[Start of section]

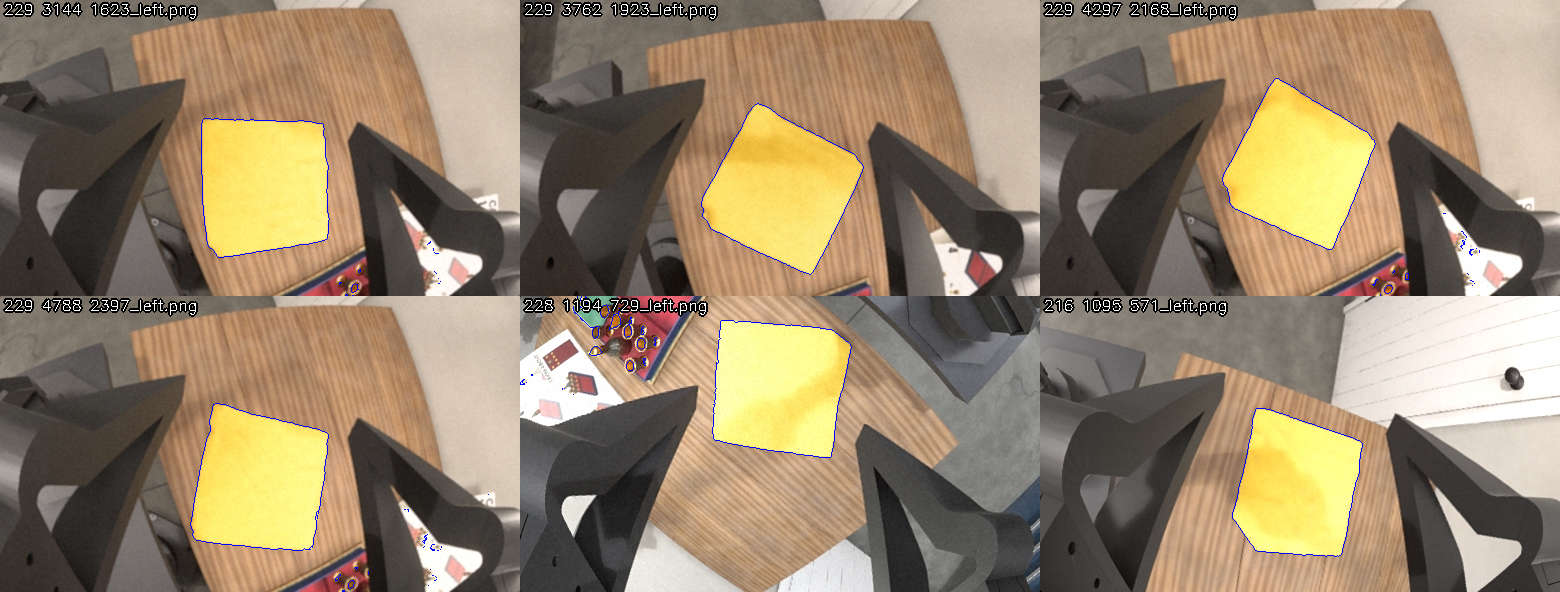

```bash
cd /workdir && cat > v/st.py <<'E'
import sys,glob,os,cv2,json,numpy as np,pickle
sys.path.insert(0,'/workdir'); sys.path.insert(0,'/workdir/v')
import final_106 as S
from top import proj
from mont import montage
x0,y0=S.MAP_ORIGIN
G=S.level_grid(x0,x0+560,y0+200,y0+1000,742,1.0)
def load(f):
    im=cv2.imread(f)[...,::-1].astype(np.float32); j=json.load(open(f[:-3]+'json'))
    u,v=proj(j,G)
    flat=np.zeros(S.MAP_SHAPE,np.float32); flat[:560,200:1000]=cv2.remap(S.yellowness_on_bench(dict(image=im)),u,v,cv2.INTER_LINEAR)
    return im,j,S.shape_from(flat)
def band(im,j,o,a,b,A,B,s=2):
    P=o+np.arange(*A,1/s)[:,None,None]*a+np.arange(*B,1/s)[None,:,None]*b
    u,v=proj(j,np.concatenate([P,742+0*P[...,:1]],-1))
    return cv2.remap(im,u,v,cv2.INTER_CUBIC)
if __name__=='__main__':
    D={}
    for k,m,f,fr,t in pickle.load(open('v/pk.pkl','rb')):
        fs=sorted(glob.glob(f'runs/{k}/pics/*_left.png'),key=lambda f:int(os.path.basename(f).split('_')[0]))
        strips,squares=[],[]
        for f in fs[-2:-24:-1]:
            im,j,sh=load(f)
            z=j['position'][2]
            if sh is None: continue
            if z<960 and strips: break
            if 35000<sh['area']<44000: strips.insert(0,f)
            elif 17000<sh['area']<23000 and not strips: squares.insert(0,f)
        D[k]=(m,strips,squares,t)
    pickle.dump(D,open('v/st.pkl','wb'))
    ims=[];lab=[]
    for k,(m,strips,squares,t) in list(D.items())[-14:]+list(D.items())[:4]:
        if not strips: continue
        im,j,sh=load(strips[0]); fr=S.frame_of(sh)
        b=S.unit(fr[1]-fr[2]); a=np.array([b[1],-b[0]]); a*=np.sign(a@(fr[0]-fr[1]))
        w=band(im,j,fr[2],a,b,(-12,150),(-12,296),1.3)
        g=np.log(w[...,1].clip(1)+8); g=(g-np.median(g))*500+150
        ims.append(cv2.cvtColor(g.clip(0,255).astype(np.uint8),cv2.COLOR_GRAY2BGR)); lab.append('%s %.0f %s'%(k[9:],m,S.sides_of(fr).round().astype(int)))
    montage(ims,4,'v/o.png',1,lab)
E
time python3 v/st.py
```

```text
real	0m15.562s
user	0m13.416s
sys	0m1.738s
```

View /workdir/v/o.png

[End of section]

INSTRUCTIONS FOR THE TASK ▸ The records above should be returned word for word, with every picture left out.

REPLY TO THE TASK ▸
```bash
cd /workdir && cat > v/st.py <<'E'
import sys,glob,os,cv2,json,numpy as np,pickle
sys.path.insert(0,'/workdir'); sys.path.insert(0,'/workdir/v')
import final_106 as S
from top import proj
from mont import montage
x0,y0=S.MAP_ORIGIN
G=S.level_grid(x0,x0+560,y0+200,y0+1000,742,1.0)
def load(f):
    im=cv2.imread(f)[...,::-1].astype(np.float32); j=json.load(open(f[:-3]+'json'))
    u,v=proj(j,G)
    flat=np.zeros(S.MAP_SHAPE,np.float32); flat[:560,200:1000]=cv2.remap(S.yellowness_on_bench(dict(image=im)),u,v,cv2.INTER_LINEAR)
    return im,j,S.shape_from(flat)
def band(im,j,o,a,b,A,B,s=2):
    P=o+np.arange(*A,1/s)[:,None,None]*a+np.arange(*B,1/s)[None,:,None]*b
    u,v=proj(j,np.concatenate([P,742+0*P[...,:1]],-1))
    return cv2.remap(im,u,v,cv2.INTER_CUBIC)
if __name__=='__main__':
    D={}
    for k,m,f,fr,t in pickle.load(open('v/pk.pkl','rb')):
        fs=sorted(glob.glob(f'runs/{k}/pics/*_left.png'),key=lambda f:int(os.path.basename(f).split('_')[0]))
        strips,squares=[],[]
        for f in fs[-2:-24:-1]:
            im,j,sh=load(f)
            z=j['position'][2]
            if sh is None: continue
            if z<960 and strips: break
            if 35000<sh['area']<44000: strips.insert(0,f)
            elif 17000<sh['area']<23000 and not strips: squares.insert(0,f)
        D[k]=(m,strips,squares,t)
    pickle.dump(D,open('v/st.pkl','wb'))
    ims=[];lab=[]
    for k,(m,strips,squares,t) in list(D.items())[-14:]+list(D.items())[:4]:
        if not strips: continue
        im,j,sh=load(strips[0]); fr=S.frame_of(sh)
        b=S.unit(fr[1]-fr[2]); a=np.array([b[1],-b[0]]); a*=np.sign(a@(fr[0]-fr[1]))
        w=band(im,j,fr[2],a,b,(-12,150),(-12,296),1.3)
        g=np.log(w[...,1].clip(1)+8); g=(g-np.median(g))*500+150
        ims.append(cv2.cvtColor(g.clip(0,255).astype(np.uint8),cv2.COLOR_GRAY2BGR)); lab.append('%s %.0f %s'%(k[9:],m,S.sides_of(fr).round().astype(int)))
    montage(ims,4,'v/o.png',1,lab)
E
time python3 v/st.py
```

```text
real	0m15.562s
user	0m13.416s
sys	0m1.738s
```

View /workdir/v/o.png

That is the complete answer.